Evangelio de Lucas 7:36 al 50

Aconsejo que se lea el pasaje bíblico para que así uno puede situarse, en su contexto, y entenderlo con mejor precisión.

Todos los pecados, y los peores, pueden ser perdonados. Si no fuera cierta esta afirmación no quedaría esperanza para nuestra más necesidad, la del perdón. Pero el texto que nos disponemos a comentar, no deja lugar a dudas sobre esta verdad. No trata de una discusión irreal o teórica acerca del perdón sino de un hecho histórico, real que cambió sustancialmente a una persona “muy pecadora”

Al leer este incidente, inevitablemente somo movidos a identificarnos con uno y otro de los dos personajes principales del relato, si exceptuamos a Jesús, con la mujer pecadora o con el fariseo Simón. Según sea el caso la identificación supone una decisión, acertada o fatal, respecto al Señor Jesús, fuente de salvación, perdón y paz para todos aquellos que a semejanza de la mujer pecadora ponen su confianza plena en él.

Este incidente nos recuerda otro parecido, aunque distinto, que hallamos en el capítulo doce de Juan.

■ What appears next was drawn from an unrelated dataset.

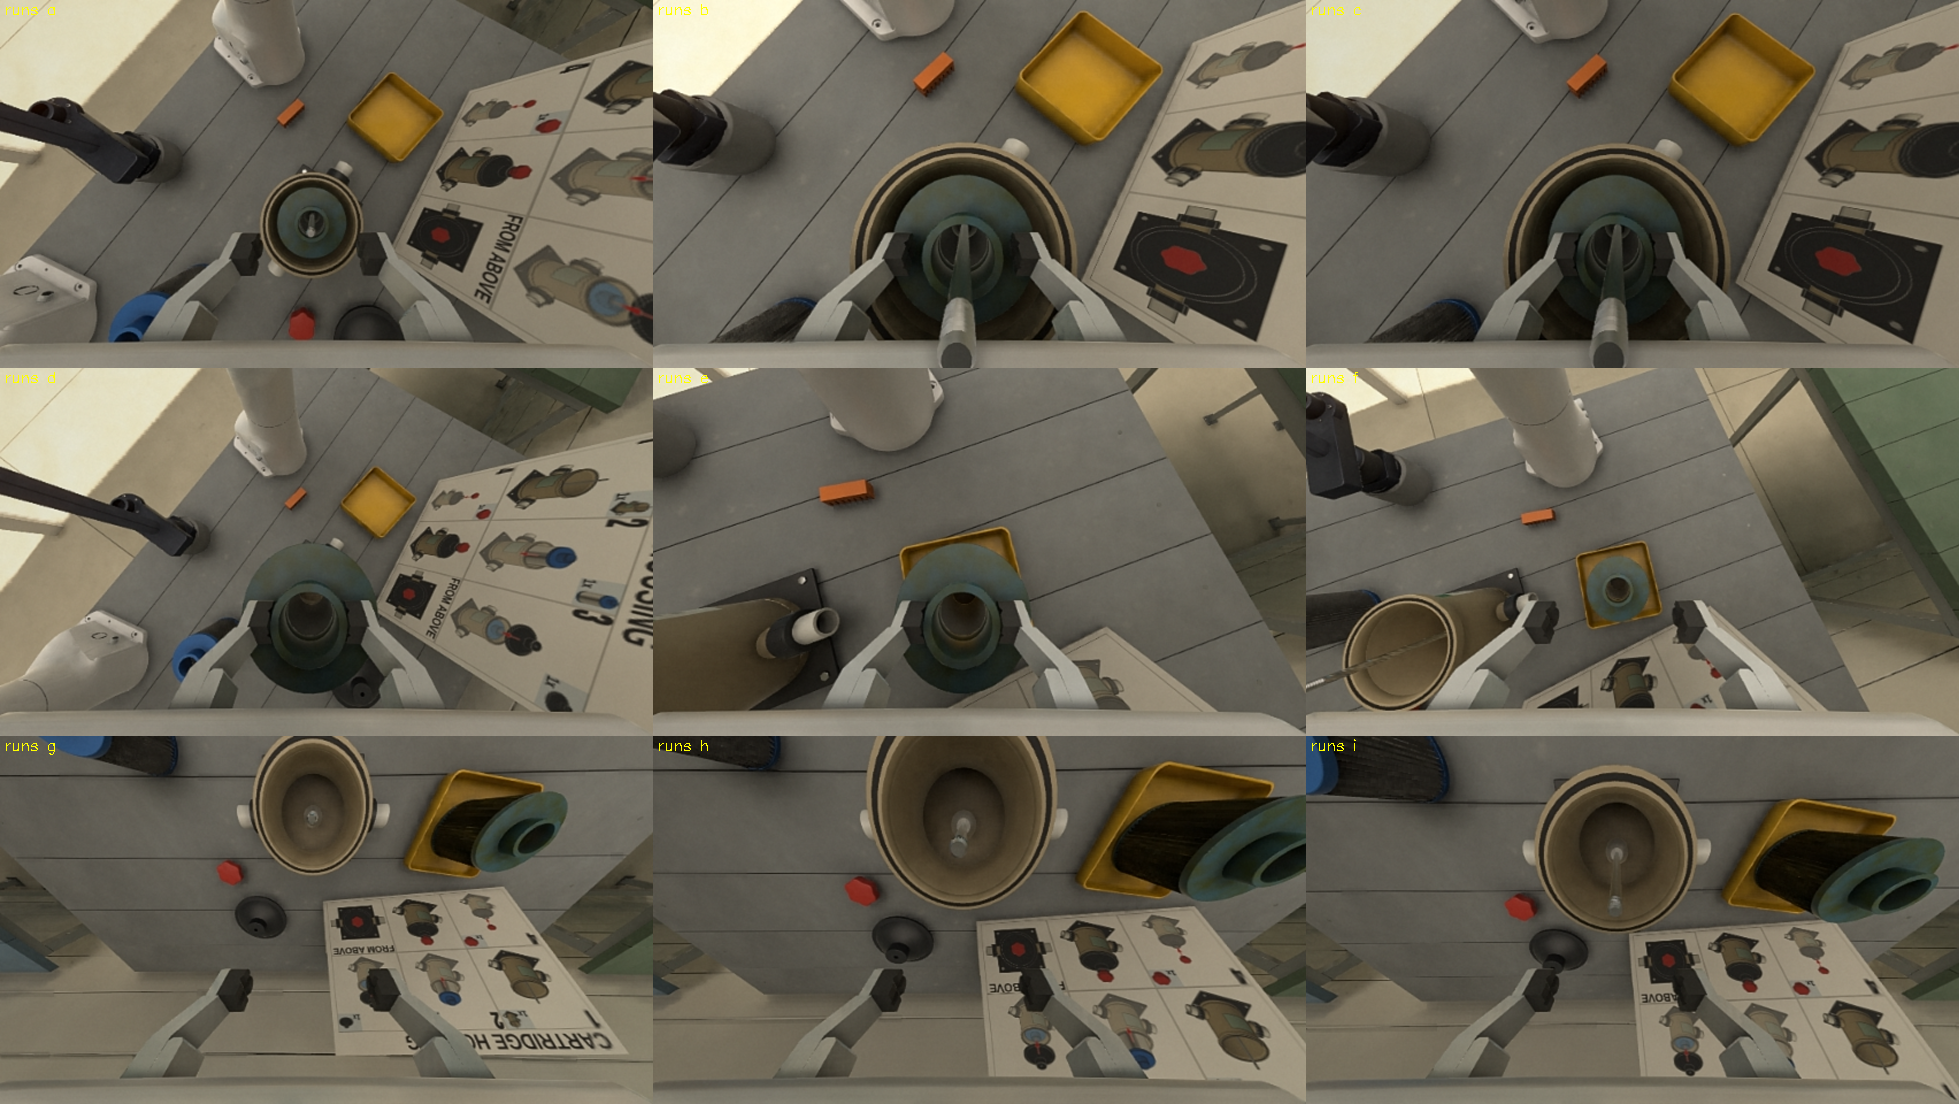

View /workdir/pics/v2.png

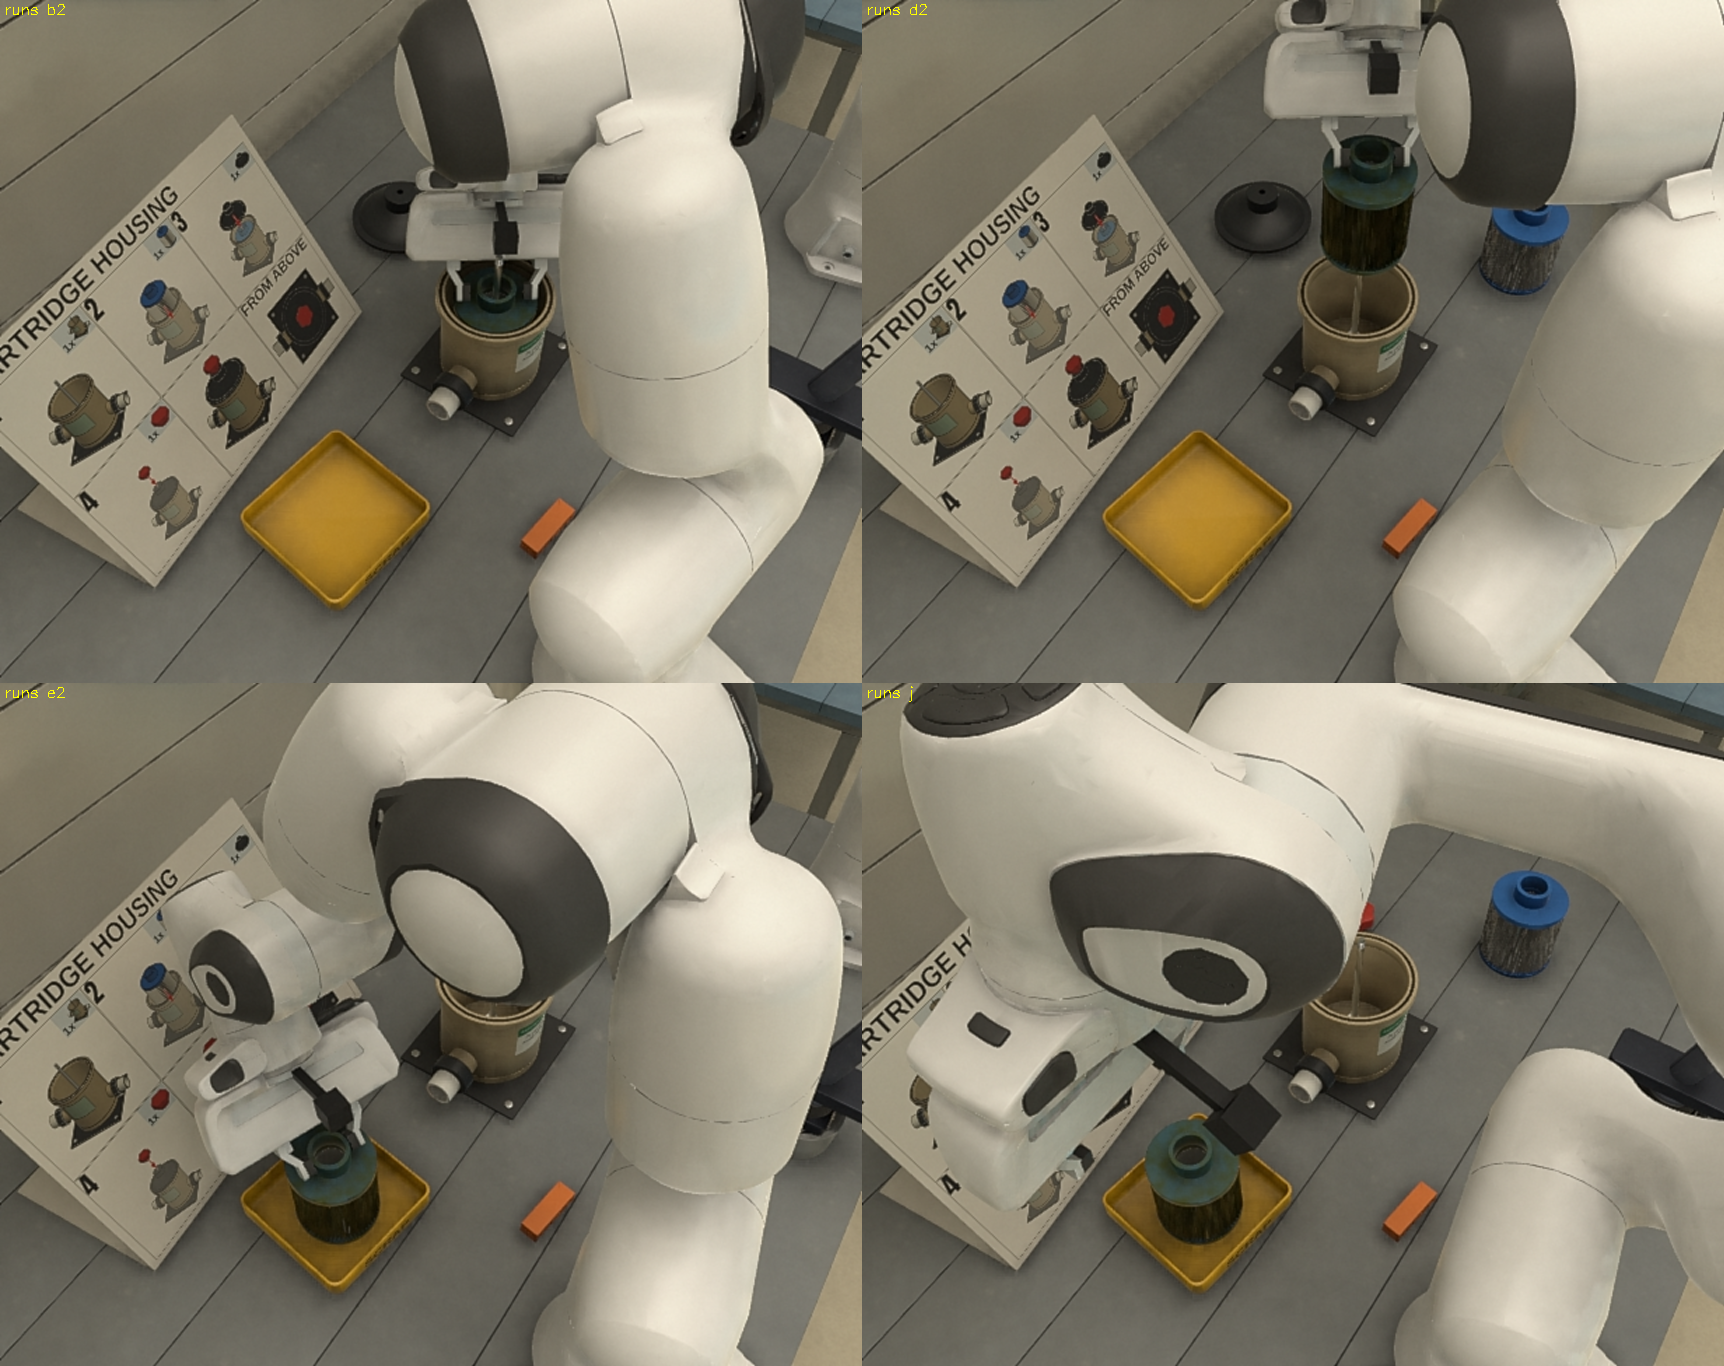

Nuevamente Jesús fue ungido con perfume contemplando su muerte próxima a causa de nuestros pecados y para ofrecernos perdón una vez resucitado de entre los muertos. También encontramos otros lugares en los Evangelios donde son mujeres las que sirven a Jesús; y éste honró a un buen número de ellas con la primera aparición después de haber resucitado. Podemos asegurar que Jesús no discrimina a la mujer ni en la salvación, ni en el servicio. Antes bien, el conmovedor relato que estamos considerando ilustra, mediante una mujer, la naturaleza y alcance del perdón que Jesús ofrece sin distinción a todo aquel que cree sea varón o mujer.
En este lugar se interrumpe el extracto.